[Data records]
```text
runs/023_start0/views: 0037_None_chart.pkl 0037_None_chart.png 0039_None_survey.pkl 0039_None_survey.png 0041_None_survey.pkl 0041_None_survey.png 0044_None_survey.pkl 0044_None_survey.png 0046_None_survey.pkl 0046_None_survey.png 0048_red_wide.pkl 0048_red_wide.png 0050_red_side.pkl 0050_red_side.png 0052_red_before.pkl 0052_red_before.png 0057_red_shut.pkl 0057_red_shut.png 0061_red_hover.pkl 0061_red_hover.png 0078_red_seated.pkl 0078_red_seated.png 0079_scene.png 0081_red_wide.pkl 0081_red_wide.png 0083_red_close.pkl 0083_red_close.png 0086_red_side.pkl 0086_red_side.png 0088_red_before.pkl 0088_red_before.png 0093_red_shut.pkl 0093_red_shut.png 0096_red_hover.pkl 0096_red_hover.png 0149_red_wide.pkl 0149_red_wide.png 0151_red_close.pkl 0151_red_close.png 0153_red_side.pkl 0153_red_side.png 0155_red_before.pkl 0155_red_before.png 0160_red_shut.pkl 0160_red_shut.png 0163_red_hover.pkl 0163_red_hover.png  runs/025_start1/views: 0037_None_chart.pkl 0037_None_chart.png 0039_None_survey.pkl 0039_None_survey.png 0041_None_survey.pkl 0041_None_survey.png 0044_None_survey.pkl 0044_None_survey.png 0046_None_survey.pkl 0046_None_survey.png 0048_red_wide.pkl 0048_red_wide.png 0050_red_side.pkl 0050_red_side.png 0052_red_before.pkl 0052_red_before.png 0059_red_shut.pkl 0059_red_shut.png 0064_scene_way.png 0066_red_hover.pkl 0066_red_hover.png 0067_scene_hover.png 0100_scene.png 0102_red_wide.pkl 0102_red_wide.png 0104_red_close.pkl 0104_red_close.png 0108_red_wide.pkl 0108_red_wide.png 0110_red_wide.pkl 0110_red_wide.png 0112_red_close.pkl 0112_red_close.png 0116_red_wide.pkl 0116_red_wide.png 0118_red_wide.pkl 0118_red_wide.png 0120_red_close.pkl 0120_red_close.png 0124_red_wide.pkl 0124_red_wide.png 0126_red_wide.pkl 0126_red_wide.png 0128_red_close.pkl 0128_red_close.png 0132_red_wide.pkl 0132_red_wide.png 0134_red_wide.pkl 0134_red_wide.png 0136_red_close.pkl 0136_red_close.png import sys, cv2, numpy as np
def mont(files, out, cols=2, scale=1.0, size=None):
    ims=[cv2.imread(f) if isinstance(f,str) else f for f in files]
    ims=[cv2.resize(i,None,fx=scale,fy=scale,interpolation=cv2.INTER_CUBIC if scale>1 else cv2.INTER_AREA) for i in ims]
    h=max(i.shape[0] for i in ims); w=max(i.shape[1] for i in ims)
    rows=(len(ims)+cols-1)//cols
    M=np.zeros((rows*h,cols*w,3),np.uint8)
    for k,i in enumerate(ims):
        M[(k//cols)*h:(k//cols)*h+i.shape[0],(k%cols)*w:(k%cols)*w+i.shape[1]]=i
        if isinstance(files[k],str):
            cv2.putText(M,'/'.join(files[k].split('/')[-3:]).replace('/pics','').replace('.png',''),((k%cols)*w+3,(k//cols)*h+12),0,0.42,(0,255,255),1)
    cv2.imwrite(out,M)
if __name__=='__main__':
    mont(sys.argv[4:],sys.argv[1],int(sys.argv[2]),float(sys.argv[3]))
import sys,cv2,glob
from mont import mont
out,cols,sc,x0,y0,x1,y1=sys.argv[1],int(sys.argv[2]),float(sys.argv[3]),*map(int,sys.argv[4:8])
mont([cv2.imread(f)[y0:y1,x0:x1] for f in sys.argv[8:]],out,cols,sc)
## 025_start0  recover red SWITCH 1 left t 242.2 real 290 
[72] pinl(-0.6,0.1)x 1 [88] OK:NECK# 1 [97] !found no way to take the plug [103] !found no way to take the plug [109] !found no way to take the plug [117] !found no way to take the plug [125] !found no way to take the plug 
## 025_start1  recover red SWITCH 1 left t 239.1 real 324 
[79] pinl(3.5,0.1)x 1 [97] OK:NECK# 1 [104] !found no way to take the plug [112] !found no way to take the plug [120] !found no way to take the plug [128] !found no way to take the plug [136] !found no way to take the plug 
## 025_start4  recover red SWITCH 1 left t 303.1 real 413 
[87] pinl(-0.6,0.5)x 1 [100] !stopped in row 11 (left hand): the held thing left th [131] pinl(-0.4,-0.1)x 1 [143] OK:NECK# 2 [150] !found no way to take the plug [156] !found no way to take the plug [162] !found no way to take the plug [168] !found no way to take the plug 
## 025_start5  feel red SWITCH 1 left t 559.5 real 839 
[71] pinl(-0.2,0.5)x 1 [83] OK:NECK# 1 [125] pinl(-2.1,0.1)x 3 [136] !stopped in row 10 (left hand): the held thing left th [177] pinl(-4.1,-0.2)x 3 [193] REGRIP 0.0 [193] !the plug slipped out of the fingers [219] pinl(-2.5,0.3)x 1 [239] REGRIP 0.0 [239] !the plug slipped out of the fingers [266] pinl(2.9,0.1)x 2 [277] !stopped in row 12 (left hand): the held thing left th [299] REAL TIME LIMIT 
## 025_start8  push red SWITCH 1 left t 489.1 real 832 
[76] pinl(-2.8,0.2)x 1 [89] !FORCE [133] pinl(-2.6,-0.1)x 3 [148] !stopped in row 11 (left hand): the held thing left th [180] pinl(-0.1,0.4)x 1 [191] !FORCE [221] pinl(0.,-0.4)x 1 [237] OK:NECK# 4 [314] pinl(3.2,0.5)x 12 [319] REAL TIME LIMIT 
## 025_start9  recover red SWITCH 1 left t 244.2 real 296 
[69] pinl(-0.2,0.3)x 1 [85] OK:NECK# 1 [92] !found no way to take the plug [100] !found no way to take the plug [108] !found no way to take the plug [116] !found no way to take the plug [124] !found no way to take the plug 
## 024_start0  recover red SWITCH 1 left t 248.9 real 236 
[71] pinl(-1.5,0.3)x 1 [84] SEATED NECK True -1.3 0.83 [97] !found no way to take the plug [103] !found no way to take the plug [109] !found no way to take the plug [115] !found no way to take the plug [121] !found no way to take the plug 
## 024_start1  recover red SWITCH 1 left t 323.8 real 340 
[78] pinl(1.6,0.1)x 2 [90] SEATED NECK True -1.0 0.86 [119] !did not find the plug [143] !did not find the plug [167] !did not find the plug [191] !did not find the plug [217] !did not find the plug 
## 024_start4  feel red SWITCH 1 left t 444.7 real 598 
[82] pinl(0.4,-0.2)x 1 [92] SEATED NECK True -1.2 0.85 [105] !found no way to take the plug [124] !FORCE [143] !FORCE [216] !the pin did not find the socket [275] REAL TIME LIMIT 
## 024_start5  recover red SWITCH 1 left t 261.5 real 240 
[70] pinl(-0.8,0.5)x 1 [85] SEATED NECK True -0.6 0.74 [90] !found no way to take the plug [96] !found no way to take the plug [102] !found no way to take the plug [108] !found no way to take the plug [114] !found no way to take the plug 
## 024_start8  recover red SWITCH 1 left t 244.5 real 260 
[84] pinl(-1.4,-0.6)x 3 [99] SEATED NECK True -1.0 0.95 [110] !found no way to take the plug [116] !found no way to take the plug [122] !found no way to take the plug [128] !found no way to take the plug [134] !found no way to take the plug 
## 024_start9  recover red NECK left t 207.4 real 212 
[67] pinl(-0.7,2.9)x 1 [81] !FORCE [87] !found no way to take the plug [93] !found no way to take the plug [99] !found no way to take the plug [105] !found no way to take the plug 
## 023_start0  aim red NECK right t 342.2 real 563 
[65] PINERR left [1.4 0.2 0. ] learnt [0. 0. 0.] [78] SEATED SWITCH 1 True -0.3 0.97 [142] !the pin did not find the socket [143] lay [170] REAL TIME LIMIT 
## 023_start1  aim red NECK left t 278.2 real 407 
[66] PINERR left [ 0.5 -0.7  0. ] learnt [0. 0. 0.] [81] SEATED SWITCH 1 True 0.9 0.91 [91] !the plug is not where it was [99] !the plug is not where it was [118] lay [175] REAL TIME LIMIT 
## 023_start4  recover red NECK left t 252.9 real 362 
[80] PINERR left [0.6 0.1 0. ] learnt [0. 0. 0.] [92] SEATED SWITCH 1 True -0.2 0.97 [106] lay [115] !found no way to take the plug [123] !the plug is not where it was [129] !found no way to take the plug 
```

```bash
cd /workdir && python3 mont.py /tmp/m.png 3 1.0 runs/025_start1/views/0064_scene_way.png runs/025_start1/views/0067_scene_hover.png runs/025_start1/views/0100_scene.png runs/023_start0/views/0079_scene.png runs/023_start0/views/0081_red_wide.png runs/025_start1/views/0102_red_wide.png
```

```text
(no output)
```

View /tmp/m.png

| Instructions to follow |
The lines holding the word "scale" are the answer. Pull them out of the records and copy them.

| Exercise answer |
def mont(files, out, cols=2, scale=1.0, size=None):
    ims=[cv2.resize(i,None,fx=scale,fy=scale,interpolation=cv2.INTER_CUBIC if scale>1 else cv2.INTER_AREA) for i in ims]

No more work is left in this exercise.